Saturday 24 December 2011

artfirstprimo at the Tate Britain private view of the John Martin exhibition

Welcome back, here is a little catch-up on my recent activities. With the Vermeer exhibition now a distant memory, but the images still very much in my mind, also on December 6th I moved from the sublime to the extraordinary, because I was back in London in time for a private evening viewing of the John Martin exhibition at Tate Britain . John Martin's pictures are truly spectacular. However, they are, as one critic put it, 'A bold experiment in public taste'.  Martin's pictures are huge and full on technicolour. But big and more colour is not necessarily better, they are essentially bombastic and generic in their conception. Take Martin's epic painting, Joshua Commanding the Sun to Stand Still Upon Gibeon has so much going on that it inevitably lacks a focal point.  Martin's Destruction of Pompeii and Herculaneum, is again on a grand scale and mostly red to stand out from the crowd as if this was needed.  It would seem that in many of John Martin's picture everyone is doomed, death and destruction abound as in the expansive Fall of Babylon, and his demonic Pandemonium based on Milton's Pandemonium. Martin loves his thunder bolts, whenever there's destruction, there they are.  Martin's Eve of the Deluge reminds one of some of the truly awful science fiction air-brush paintings that feature on some sci-fi book covers.

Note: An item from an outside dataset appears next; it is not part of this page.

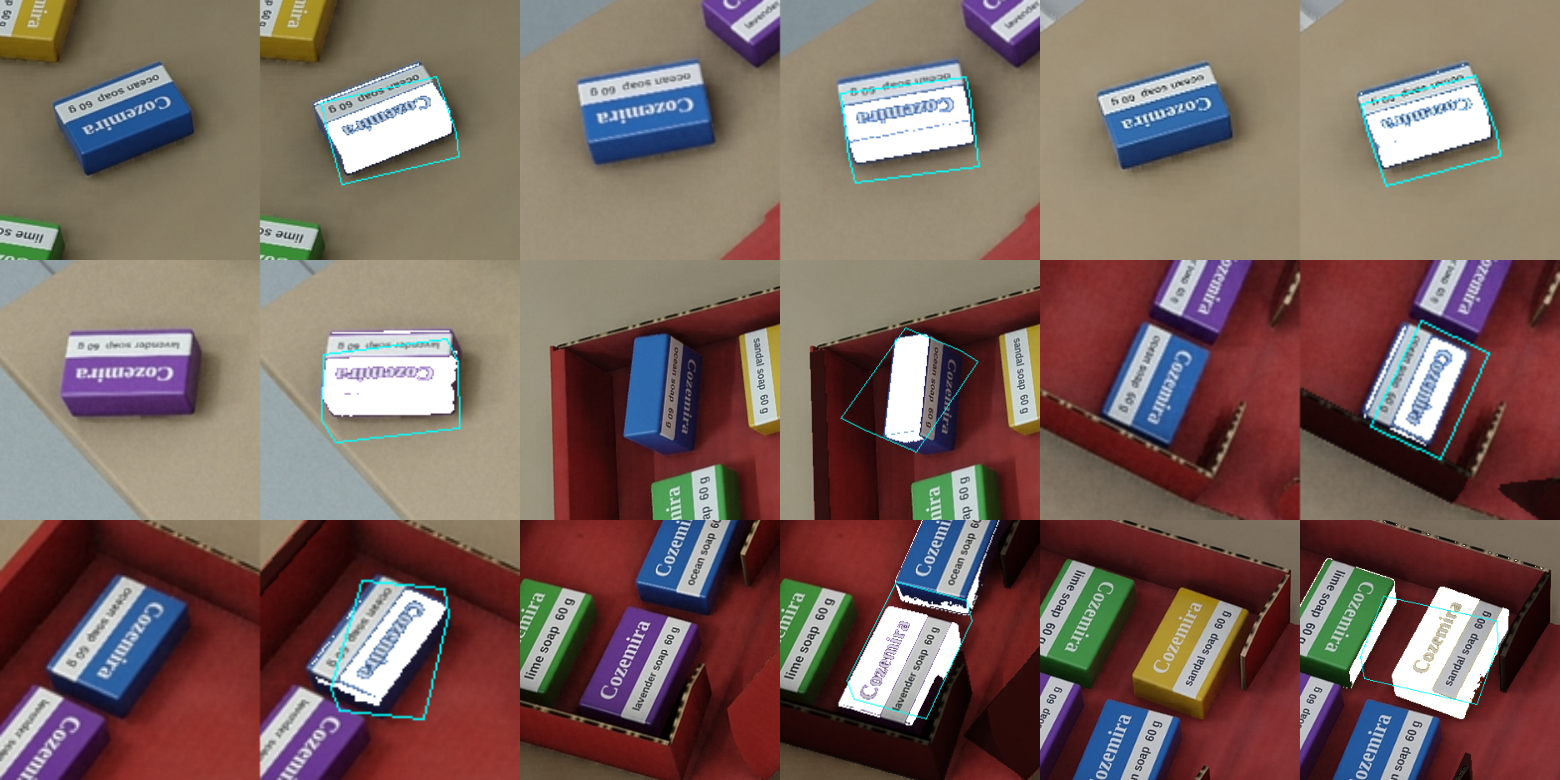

I then sat in a room in the exhibition that has been appropriately arranged in a cinema like fashion to view Martin's great triptych. The images of the triptych are: The Plains of Heaven, The Last Judgement, and The Great Day of His Wrath. Martin's triptych is extraordinary and I remember being wowed by them on a school visit. But now I'm just in time for something that probably would not have been possible when I was at school; a special light-show and audio treatment given to Martin's triptych. It's a magic lantern spectacular in which individual parts of each of the paintings are lit, projected on with identical images, and virtually animated by this magical light show; also accompanied by Jeff Wayne-like War of the Worlds commentary.  It is quite a sight to behold, but is it art? Well of course it is, it's a kind of art that appeals to those who love a sense of fun and showmanship and don't take their art too seriously, and I must say I do like a bit of fun occasionally.


And so the John Martin exhibition ends with the appropriately ironic image by contemporary artist Glen Brown,The Tragic Conversion of Salvador Dali, a perfect way to end the show.